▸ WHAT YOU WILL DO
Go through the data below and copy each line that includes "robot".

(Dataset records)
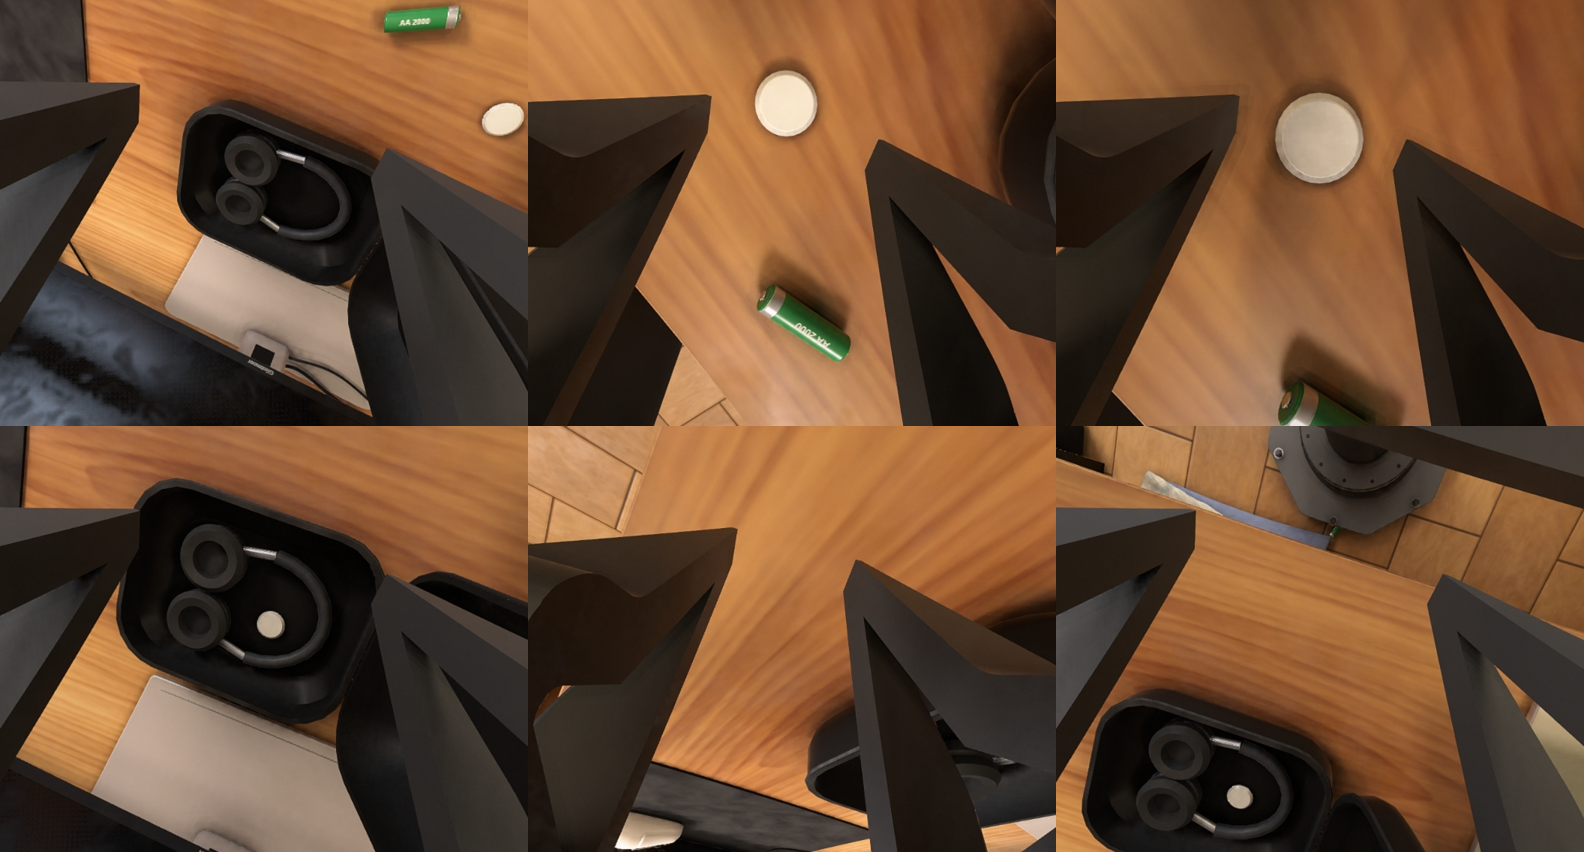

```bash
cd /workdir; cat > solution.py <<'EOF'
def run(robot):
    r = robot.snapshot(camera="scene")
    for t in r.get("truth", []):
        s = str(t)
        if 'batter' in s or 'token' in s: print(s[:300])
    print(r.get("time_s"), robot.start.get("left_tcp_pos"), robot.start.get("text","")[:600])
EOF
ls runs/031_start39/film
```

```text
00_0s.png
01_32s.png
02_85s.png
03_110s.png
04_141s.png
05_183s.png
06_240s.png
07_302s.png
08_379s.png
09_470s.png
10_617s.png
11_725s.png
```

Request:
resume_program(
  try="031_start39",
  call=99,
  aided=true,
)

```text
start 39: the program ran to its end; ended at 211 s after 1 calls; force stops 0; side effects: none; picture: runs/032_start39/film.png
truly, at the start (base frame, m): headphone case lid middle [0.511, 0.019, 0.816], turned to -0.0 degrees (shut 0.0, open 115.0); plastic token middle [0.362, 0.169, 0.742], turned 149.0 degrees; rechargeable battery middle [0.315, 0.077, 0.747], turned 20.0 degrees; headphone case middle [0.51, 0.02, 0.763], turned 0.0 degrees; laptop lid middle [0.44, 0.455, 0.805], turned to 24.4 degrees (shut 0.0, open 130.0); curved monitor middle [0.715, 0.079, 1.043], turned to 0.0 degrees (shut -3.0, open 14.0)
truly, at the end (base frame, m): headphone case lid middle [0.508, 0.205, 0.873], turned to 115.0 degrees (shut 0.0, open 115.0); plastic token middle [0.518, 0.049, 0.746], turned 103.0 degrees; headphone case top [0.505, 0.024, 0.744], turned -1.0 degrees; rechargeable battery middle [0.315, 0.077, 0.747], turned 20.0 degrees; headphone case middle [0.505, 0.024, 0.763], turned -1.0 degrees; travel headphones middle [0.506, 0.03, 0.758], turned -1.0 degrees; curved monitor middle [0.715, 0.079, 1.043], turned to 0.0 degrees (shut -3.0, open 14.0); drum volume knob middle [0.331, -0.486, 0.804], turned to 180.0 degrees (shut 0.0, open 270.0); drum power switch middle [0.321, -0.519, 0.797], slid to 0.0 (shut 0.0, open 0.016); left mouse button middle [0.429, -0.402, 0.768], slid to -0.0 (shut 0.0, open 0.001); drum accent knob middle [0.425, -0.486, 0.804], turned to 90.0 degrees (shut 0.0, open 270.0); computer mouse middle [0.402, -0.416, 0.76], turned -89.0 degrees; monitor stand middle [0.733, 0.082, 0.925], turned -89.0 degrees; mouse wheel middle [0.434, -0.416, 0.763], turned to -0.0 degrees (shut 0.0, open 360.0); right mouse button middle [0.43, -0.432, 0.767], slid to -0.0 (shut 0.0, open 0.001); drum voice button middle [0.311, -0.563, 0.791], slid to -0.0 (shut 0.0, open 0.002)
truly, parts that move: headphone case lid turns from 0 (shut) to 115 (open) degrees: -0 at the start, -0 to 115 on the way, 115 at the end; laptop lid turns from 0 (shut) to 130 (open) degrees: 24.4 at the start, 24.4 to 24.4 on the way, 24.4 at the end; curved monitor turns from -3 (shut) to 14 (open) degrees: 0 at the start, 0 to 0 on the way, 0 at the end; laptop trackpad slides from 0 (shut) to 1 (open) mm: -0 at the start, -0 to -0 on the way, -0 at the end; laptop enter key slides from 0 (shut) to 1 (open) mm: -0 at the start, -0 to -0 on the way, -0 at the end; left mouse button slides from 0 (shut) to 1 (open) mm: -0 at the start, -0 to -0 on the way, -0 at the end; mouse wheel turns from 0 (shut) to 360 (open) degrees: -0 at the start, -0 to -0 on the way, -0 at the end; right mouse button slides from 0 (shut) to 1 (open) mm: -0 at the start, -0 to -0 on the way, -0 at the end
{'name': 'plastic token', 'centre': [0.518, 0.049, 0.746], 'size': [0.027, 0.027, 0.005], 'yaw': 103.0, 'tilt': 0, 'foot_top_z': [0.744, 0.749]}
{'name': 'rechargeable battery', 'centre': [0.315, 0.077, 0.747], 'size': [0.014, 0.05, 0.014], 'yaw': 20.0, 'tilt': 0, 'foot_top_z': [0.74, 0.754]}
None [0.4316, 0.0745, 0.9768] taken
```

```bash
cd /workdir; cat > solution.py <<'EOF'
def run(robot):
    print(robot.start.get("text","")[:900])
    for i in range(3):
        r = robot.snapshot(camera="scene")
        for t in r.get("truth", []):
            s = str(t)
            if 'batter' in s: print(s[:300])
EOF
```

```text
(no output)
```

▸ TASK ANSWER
def run(robot):
    r = robot.snapshot(camera="scene")
    print(r.get("time_s"), robot.start.get("left_tcp_pos"), robot.start.get("text","")[:600])
def run(robot):
    print(robot.start.get("text","")[:900])
        r = robot.snapshot(camera="scene")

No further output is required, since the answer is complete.